Hace un par de días deseaba leer con tranquilidad y por eso
me fui a un bar de mi pueblo y aunque ya sé que el binomio tranquilidad y bar
es un sinsentido para mí no lo es porque los lugares ruidosos consiguen que mi
capacidad de concentración se estimule y mi concentración mejore y aumente.
Será tal vez porque cuando mi vista descansa de la página de lectura gusto de
observar por encima de las gafas esta fauna que se llama raza humana.
Mi lectura es sobre un libro que me ha regalado mi amiga y
es “El lenguaje de las flores” de Vanesa Diffenbaugh de la que me gusta la
fotografía de la solapilla que es de medio cuerpo en la que se intuyen unas
hermosas clavículas de mujer y me disgusta su nombre porque me parece una
frivolidad de noches tontas y locas y de intrascendencia y no sé por qué pero
así es.
Concentrado estoy como si fuese un jabón para lavavajillas o
para lavadoras cuando aparecen dos parejas con sus hijos pequeñuelos y tras
pedir sus consumiciones montan un escándalo estridente y escandaloso y más que
los niños y sobre todo un padre con alopecia casi terminal y con pinta de monje
por su perfecta calva y que tiene una voz aflautada y penetrante y desagradable
y de enormes decibelios y también el otro padre que tiene voz más grave pero
que arranca a hipar de forma aguda y molesta e inoportuna.
Me reconcentro en mi lectura pero por el rabillo no sé si
del ojo o de la gafa veo aparecer a la señora a la que hace unos meses le
regalé una pulserita porque me pareció hermosa y alzheirmosa como mi mamá que ya
murió y su marido me recuerda y me saluda y no me deja leer porque debo atender
sus cumplidos aunque sólo sea con el gesto y la expresión y que no es la del
lector ensimismado en su lectura.
Cumplidos satisfechos vuelvo a las páginas de “El lenguaje
de las flores” mientras una señora despistada y en dirección a la barra
consigue que la correa de su bolso de mano cace una silla de mi mesa y la silla
por natural cae al suelo con un estrépito superior al del padre de voz
aflautada y el del hipo agudo y molesto e inoportuno.
Me armo de esa paciencia que no me fue dada para no empezar
a blasfemar en búsqueda de algún mínimo silencio pero me contengo porque
recuerdo que aprecio el binomio paz y ruido para buscar mi concentración.

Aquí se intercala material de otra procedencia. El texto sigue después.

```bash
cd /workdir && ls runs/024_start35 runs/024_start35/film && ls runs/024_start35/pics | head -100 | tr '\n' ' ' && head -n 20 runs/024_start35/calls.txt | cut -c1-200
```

No me doy cuenta de que por mi retaguardia se acerca Ahmed,
el encargado de las Galerías en donde está el bar de mi lectura y el que me
consigue las naranjas bordes de la calle Salvador Mundi para que yo prepare
mermelada de naranjas amargas, y me suelta un coscorrón que me coge desprevenido
con un servilletero y me hace brincar por la sorpresa que no por el dolor y mi
concentración lectora se convierte en una servilleta de papel ligero.
Dos ancianas de voz cansina se instalan detrás de mi mesa
con esa voz algo insonora pero que penetra en el cerebro como un taladro y
percute percute percute en su cadencia insonora.
Además llevo en la nariz la comida de gato que le di al
pajarito muerto.
Es obvio que es falso que tenga alta capacidad de contención
y que los lugares ruidosos me ayuden a encontrar esa situación.
He hecho de todo menos leer que era el principal objetivo.
Suerte que no me he complicado más la vida.